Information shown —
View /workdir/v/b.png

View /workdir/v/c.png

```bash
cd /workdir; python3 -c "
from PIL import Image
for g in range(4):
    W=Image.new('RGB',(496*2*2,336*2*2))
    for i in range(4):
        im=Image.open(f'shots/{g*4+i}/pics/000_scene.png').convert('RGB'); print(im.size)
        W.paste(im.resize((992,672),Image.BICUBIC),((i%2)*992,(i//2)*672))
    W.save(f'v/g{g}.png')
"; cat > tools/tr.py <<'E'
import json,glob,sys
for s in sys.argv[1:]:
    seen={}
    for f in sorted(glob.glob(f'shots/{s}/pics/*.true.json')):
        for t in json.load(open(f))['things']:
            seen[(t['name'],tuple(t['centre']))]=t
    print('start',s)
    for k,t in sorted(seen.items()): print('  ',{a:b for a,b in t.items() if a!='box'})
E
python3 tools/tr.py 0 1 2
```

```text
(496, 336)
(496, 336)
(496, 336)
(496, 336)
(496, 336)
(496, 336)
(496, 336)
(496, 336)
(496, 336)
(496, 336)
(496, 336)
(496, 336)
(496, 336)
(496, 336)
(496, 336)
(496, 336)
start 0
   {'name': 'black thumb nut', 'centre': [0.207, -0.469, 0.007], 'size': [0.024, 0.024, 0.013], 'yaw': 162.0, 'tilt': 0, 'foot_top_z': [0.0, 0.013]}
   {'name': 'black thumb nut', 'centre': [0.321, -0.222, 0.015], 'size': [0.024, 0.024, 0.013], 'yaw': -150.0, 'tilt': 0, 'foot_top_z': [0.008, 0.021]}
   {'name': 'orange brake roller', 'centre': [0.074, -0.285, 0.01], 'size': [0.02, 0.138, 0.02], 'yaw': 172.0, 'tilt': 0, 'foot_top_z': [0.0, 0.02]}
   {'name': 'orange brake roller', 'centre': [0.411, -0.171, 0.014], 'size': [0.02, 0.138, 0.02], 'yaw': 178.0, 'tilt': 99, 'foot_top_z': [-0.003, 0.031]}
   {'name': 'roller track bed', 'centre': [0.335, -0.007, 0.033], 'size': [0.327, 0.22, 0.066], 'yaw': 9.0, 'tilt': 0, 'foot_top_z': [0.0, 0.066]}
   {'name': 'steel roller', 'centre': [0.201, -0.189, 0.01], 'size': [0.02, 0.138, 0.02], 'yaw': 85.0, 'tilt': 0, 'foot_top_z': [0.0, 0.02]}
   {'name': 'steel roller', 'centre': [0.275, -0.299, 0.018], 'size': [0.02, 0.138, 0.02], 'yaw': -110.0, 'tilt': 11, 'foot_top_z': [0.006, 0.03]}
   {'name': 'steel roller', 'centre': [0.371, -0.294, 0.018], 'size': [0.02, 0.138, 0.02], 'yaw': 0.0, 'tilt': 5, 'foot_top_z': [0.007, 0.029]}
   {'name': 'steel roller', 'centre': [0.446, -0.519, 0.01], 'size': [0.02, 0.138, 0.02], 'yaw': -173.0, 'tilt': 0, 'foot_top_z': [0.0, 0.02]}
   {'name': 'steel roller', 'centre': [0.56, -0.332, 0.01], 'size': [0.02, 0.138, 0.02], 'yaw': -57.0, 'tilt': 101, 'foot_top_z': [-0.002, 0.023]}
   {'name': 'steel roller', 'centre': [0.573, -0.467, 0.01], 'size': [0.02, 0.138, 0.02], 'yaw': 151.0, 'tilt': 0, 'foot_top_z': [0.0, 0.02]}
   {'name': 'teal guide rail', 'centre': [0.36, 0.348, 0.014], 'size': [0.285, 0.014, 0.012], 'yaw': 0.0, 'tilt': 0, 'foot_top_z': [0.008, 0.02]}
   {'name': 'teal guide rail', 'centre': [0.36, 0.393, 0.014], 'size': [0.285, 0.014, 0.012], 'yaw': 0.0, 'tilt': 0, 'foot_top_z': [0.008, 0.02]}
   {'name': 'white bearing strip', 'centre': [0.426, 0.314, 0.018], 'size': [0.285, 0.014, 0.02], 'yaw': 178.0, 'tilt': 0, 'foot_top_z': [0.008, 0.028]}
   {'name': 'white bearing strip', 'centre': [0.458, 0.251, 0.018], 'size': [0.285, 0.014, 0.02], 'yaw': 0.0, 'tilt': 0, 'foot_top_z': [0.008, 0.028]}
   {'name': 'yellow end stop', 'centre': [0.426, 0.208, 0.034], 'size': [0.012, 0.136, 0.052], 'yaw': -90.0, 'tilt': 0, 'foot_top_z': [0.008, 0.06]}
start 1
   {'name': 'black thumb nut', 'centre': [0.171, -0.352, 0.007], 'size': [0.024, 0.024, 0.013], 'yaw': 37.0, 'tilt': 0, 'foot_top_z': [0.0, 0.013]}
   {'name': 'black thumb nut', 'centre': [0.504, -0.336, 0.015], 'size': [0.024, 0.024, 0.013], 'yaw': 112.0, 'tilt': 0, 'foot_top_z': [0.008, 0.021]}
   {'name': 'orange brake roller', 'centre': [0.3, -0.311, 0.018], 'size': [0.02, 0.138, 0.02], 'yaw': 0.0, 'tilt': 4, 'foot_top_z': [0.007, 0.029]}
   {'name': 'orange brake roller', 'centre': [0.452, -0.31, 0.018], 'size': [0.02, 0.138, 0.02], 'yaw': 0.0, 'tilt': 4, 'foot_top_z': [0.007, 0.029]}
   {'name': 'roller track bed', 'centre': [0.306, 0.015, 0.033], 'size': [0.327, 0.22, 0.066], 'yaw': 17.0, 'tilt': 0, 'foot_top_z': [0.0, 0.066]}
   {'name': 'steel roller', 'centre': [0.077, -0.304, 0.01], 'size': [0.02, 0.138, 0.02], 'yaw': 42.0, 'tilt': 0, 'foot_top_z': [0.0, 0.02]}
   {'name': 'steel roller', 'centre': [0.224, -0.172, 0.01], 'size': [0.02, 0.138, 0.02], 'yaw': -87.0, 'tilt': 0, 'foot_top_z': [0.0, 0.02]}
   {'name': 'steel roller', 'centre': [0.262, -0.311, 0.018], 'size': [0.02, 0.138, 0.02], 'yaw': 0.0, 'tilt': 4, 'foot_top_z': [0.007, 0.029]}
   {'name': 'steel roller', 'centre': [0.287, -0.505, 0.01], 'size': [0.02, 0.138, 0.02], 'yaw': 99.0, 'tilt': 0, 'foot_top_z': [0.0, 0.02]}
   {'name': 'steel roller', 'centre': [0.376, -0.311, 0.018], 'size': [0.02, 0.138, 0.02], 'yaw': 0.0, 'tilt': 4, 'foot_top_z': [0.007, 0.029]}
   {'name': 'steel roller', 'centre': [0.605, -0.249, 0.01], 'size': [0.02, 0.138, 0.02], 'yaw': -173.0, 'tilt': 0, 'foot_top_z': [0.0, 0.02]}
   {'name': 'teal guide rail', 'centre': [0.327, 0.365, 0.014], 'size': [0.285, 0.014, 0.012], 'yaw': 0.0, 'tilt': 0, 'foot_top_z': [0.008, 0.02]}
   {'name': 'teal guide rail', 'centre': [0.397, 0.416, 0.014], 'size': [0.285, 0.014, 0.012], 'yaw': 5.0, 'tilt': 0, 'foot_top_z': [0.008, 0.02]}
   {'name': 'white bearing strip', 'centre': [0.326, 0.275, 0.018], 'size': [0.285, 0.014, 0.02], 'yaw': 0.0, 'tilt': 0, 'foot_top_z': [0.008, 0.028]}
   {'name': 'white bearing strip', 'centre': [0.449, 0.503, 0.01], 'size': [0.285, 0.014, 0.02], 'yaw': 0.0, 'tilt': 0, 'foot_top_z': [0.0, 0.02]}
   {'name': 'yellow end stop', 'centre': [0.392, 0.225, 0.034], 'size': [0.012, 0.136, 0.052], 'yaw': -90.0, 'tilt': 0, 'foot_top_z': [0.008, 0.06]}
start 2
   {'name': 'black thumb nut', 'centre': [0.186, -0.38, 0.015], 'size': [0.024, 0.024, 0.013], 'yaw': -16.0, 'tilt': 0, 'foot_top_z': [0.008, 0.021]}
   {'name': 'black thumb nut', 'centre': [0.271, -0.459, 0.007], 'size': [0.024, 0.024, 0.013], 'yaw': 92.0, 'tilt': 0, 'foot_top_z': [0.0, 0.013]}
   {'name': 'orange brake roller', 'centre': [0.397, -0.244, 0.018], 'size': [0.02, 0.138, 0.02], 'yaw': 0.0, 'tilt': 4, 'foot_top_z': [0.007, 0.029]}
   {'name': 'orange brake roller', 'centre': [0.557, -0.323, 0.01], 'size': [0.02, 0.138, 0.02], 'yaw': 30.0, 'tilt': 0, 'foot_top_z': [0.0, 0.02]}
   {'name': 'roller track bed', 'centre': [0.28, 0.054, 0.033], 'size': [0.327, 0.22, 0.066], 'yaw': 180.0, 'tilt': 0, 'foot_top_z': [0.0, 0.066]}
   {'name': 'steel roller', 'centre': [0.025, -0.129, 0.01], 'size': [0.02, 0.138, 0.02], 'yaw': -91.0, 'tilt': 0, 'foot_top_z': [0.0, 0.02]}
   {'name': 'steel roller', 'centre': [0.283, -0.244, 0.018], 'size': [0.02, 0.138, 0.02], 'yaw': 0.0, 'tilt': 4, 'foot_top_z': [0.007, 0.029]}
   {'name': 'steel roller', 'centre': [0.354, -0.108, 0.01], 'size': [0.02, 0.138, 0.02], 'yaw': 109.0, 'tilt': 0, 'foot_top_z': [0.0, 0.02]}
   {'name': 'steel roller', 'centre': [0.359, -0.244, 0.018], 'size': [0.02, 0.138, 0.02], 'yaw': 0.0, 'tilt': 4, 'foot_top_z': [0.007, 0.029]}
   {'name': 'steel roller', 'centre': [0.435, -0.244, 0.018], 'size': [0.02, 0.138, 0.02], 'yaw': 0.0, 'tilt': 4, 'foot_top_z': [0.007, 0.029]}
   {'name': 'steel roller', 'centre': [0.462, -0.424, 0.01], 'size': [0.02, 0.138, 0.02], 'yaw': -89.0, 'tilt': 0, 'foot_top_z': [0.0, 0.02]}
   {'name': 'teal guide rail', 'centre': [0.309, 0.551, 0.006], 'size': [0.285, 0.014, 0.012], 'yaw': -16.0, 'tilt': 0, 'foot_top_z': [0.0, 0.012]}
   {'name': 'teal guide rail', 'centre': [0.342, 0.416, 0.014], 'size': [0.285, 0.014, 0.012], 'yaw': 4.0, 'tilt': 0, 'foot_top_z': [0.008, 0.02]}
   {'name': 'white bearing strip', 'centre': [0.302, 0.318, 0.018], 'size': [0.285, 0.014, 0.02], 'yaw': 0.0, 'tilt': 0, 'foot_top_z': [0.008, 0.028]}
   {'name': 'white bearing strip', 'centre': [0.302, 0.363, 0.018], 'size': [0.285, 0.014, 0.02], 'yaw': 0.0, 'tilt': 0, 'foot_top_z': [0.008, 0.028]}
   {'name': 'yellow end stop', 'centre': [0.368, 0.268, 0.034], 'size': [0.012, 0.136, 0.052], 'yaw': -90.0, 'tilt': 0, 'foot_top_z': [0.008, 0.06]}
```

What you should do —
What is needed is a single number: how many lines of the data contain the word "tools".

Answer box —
2